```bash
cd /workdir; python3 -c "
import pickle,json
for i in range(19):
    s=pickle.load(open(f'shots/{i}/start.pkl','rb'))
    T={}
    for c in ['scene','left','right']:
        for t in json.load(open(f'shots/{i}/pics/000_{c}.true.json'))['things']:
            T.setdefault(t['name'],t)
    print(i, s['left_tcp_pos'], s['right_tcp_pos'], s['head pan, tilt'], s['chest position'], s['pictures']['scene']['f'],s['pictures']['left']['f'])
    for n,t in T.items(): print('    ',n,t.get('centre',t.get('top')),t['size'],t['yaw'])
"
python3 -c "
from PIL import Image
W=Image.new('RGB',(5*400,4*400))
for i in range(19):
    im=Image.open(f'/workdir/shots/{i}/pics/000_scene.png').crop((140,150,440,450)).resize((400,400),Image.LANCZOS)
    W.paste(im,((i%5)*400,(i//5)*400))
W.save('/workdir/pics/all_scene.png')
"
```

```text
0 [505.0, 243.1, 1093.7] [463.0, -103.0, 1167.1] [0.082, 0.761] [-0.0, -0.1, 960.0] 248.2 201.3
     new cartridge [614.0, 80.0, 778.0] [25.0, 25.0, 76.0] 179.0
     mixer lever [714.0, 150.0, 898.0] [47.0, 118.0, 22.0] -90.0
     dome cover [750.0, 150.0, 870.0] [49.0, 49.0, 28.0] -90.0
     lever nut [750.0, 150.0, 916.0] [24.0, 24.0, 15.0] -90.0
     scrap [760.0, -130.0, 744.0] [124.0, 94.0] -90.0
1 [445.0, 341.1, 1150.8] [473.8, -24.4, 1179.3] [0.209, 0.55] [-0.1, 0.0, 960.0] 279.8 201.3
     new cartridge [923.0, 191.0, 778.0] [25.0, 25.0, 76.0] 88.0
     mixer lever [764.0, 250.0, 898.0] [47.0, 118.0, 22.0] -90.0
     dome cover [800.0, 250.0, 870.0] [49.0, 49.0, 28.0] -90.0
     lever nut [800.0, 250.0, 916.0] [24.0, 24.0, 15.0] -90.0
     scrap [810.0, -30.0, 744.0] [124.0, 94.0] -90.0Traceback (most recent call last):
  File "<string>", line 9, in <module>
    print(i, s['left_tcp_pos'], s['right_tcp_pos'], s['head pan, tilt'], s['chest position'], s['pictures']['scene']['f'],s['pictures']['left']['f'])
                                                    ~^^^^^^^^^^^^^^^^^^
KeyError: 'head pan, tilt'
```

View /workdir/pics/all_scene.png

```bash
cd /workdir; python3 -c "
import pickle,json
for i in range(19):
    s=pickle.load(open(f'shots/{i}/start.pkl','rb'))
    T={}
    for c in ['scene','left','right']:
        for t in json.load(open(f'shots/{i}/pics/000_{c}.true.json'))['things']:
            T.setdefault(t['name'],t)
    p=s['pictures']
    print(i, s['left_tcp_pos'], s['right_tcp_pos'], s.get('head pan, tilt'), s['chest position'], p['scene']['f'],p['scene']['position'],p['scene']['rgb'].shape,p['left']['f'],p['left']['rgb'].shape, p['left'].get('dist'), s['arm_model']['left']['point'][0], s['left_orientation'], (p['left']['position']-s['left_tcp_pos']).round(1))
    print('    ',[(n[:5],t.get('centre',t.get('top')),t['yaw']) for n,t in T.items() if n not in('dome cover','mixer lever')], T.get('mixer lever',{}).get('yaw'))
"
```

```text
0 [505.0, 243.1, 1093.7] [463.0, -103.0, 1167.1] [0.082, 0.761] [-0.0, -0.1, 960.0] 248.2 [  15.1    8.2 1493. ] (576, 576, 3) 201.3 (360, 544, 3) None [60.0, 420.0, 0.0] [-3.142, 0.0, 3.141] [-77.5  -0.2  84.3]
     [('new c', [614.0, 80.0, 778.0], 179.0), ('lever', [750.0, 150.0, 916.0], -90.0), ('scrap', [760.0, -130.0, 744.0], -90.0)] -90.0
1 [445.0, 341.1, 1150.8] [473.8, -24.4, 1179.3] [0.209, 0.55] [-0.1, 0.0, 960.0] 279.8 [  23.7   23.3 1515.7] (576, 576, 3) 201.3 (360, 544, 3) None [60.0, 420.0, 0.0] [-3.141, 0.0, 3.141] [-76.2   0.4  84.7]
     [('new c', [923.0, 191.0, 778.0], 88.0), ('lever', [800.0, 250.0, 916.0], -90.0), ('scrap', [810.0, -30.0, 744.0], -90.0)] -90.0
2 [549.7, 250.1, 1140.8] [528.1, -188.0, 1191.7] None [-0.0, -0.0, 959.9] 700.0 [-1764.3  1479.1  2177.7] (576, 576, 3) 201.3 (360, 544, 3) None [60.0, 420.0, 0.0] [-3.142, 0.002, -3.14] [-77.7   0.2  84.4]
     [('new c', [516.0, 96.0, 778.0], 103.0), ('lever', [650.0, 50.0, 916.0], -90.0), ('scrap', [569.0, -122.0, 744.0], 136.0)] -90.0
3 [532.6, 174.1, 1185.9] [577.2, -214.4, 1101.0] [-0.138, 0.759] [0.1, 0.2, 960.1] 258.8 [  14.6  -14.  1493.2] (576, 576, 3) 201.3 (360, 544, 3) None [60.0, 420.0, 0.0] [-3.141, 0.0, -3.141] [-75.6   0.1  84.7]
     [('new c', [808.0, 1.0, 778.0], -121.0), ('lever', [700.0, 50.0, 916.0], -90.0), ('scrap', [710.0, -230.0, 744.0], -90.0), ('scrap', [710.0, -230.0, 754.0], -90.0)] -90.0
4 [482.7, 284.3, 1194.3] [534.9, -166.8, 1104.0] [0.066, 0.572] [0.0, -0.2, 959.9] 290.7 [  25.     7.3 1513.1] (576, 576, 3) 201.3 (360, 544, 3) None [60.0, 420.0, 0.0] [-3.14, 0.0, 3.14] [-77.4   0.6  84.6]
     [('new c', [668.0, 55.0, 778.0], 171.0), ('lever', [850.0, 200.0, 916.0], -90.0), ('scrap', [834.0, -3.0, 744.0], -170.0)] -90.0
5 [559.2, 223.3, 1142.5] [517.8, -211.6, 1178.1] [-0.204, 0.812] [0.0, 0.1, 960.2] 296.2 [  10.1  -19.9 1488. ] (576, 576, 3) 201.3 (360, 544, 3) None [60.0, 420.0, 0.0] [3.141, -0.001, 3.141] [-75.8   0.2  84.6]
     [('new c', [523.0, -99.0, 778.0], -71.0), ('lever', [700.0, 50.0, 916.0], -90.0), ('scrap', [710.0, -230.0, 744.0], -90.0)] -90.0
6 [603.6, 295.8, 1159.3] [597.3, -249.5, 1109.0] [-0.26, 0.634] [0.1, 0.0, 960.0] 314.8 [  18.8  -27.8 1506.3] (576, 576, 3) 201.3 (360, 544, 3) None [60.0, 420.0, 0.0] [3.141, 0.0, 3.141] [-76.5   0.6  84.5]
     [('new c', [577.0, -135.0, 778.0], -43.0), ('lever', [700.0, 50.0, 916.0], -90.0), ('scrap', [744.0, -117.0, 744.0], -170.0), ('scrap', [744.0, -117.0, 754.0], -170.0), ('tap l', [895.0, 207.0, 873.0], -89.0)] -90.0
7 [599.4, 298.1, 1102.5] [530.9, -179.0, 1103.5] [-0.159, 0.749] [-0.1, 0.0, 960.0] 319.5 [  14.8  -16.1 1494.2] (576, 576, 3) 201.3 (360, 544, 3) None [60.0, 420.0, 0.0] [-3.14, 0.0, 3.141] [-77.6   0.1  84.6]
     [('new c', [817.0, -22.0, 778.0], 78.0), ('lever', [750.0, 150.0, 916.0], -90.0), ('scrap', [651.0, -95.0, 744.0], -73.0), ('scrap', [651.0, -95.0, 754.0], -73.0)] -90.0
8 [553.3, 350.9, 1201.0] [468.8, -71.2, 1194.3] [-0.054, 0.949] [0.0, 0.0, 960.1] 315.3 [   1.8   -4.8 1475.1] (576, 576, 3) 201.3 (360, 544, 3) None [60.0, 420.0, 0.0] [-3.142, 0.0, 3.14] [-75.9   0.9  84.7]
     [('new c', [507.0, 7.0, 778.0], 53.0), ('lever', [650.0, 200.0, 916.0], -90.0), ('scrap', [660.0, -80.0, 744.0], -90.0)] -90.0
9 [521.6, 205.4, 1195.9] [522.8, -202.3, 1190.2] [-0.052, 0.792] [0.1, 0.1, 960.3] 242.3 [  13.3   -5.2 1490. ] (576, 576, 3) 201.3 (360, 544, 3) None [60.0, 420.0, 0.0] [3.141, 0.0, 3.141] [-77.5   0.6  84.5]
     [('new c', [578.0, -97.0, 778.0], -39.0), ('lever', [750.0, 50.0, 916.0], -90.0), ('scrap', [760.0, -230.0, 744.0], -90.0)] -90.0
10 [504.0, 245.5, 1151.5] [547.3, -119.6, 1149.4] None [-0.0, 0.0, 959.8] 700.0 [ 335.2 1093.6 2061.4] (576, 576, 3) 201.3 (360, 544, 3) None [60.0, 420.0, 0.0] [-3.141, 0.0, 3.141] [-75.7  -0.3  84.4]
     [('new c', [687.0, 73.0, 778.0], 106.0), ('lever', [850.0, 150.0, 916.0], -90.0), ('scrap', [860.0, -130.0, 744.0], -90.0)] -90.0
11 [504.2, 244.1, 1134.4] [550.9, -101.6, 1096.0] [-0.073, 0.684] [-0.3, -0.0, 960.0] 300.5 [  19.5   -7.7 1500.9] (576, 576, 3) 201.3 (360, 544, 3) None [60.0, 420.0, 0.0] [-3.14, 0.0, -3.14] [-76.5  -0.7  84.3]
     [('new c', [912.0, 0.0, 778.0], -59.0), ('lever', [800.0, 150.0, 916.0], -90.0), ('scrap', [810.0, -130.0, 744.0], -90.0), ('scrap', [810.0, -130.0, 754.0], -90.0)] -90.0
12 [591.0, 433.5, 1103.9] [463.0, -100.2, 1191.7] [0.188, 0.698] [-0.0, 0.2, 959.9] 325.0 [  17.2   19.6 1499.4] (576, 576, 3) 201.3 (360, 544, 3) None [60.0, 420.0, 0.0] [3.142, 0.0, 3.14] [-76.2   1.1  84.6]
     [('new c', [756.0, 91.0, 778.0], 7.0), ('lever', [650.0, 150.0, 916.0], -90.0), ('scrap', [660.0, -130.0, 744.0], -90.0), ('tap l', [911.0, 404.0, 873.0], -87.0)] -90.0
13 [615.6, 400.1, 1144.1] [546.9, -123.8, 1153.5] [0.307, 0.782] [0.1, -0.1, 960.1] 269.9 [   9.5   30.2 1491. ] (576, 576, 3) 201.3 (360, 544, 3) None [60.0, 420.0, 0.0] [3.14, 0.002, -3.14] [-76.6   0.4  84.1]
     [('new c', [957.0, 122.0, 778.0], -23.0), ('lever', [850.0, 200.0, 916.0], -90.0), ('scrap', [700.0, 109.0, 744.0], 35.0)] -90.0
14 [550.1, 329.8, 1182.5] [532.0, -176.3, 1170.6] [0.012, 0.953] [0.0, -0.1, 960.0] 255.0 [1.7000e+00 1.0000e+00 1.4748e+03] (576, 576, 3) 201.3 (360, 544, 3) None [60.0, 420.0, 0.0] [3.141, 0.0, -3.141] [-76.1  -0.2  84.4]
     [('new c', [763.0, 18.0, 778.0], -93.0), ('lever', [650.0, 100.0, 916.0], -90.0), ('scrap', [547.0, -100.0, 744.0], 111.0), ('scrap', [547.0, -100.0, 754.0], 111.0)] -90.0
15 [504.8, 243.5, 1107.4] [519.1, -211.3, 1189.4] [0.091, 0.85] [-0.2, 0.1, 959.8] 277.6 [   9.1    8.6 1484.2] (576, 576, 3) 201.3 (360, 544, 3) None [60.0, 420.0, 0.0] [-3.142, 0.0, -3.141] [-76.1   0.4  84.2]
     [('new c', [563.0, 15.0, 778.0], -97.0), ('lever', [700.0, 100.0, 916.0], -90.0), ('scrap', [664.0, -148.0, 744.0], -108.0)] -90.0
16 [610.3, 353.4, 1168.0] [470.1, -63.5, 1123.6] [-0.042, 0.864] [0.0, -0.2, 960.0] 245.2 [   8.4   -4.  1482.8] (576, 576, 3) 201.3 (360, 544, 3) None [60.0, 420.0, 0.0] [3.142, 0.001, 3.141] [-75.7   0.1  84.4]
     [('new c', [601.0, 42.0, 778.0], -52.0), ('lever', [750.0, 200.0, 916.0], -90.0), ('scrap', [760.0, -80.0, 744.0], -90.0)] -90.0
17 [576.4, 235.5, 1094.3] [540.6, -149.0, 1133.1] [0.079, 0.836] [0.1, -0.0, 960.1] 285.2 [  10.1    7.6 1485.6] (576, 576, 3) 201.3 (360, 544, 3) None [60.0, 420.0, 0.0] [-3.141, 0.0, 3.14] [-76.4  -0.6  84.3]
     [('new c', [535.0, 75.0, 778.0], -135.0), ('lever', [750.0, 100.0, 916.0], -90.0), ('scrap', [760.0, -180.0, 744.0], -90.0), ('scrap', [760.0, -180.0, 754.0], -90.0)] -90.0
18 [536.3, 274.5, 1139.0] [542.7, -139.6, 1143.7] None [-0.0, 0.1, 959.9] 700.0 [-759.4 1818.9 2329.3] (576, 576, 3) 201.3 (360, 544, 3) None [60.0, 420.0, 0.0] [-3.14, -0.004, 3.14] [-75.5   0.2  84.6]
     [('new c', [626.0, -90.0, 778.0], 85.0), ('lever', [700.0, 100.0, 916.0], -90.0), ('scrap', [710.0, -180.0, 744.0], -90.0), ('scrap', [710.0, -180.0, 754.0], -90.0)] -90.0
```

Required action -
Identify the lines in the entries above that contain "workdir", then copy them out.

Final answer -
cd /workdir; python3 -c "
    im=Image.open(f'/workdir/shots/{i}/pics/000_scene.png').crop((140,150,440,450)).resize((400,400),Image.LANCZOS)
W.save('/workdir/pics/all_scene.png')
View /workdir/pics/all_scene.png
cd /workdir; python3 -c "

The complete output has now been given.